The result is what GitHub's own engineering blog describes as a database optimized specifically for source code — one that uses short-lived processes, relies on filesystem persistence rather than in-memory caching, and leverages the object graph structure to answer questions like "give me the state of this file at this commit" with remarkable efficiency.

One more thing that trips people up: a branch in Git is just a file. Literally a 41-byte text file inside .git/refs/heads/ that contains the SHA-1 hash of the commit that branch currently points to. When you commit to a branch, Git writes the new commit object, then updates that 41-byte file with the new hash. That's it. That's why creating and deleting branches in Git is instant and cheap — you're just creating and deleting tiny text files.

And here's the thing that blows people's minds when they first understand it: Git doesn't store diffs between commits. It stores complete snapshots every single time. The space efficiency comes from the content-addressable deduplication — unchanged files just get the same hash referenced again, adding no new storage. Git also uses packfiles that apply delta compression across the object store to reduce disk usage further. But the mental model is snapshots, not diffs.

That's Git. Now let's talk about what it takes to build a platform on top of it.

Building a GitHub Is Actually Insanely Hard

Here's something that I don't think gets said enough: Git and GitHub are not the same thing. Git is the version control system — the protocol, the data model, the CLI. GitHub is a hosted platform built on top of Git. And building the platform is an entirely different engineering problem from building the VCS.

When GitHub launched in 2008, the core product was relatively simple: take Git repositories, host them on a server, and give developers a web interface to browse them and manage access. That already involves non-trivial challenges — storing and serving repository data at scale, managing authentication, handling concurrent pushes without corrupting repos. But that's just the beginning.

What GitHub actually is today is a platform that encompasses:

Object storage at planetary scale. GitHub hosts well over 300 million repositories. Every push, every pull request, every CI/CD artifact needs to be stored reliably. The storage backend isn't just "files on a hard drive" — it's a massively distributed system with redundancy, replication, and fast retrieval.

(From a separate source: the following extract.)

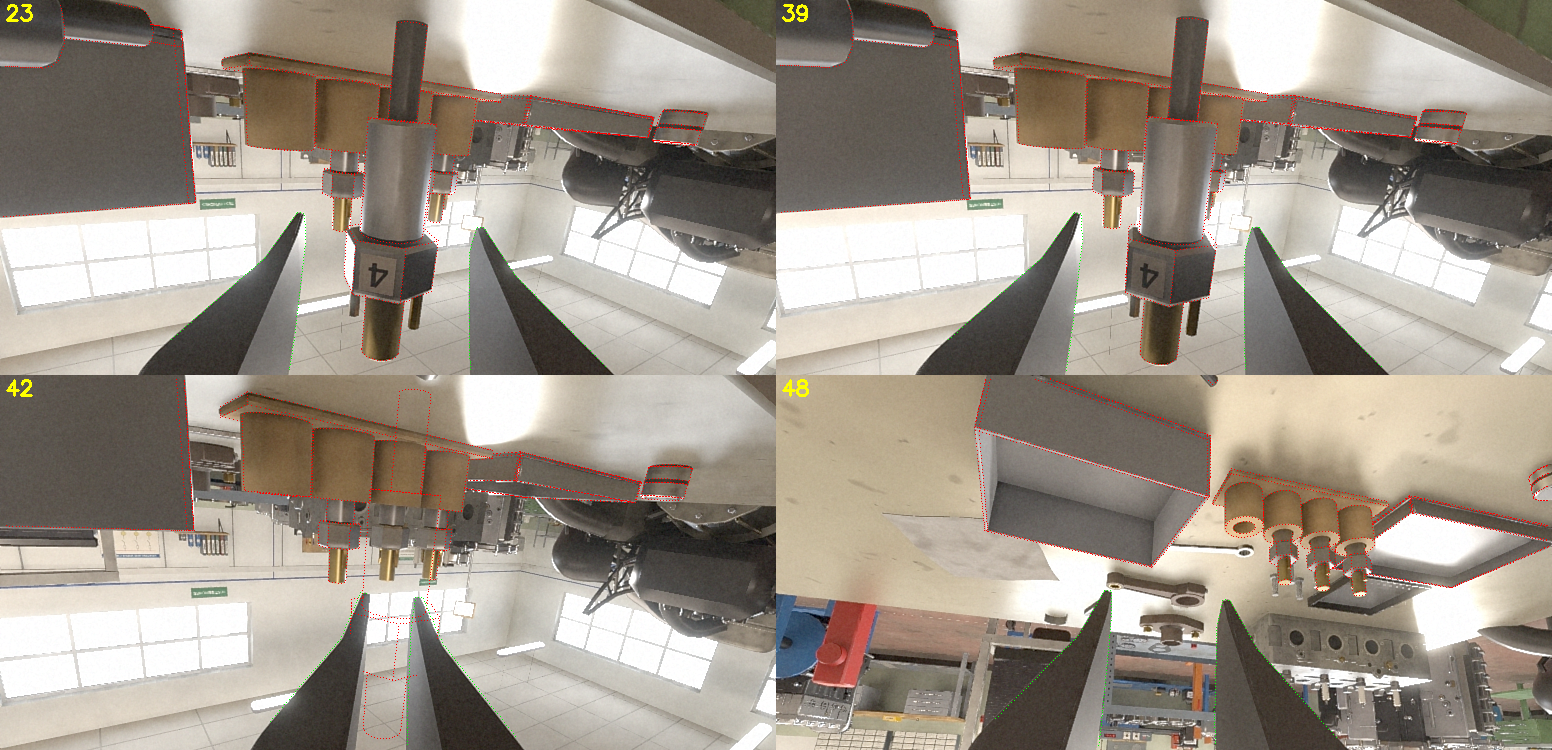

Access control and authentication. Repository permissions need to work correctly across teams, organizations, and individual contributors. Fine-grained access control means a developer can have read access to one part of a monorepo but not another. SSH key management, OAuth flows, personal access tokens, GitHub Apps — this is its own significant engineering surface area.

CI/CD infrastructure. GitHub Actions alone is a distributed compute system that spins up containerized environments on demand to run arbitrary code in response to repository events. This is essentially a cloud functions platform tightly integrated with the version control layer.

Code review tooling. Pull requests, inline comments, review requests, merge queues, conflict detection — all of this requires understanding the diff between branches, rendering it in a web interface, storing comment threads, and synchronizing state across potentially thousands of contributors on active repositories.

Search and indexing. The ability to search across code in repositories — by file, by symbol, by content — requires building and maintaining a separate search index that stays in sync with repository contents as they change.

A social graph. Stars, forks, follows, contributors, organization memberships — GitHub built a social layer on top of version control that created network effects and made it the default place for open-source collaboration.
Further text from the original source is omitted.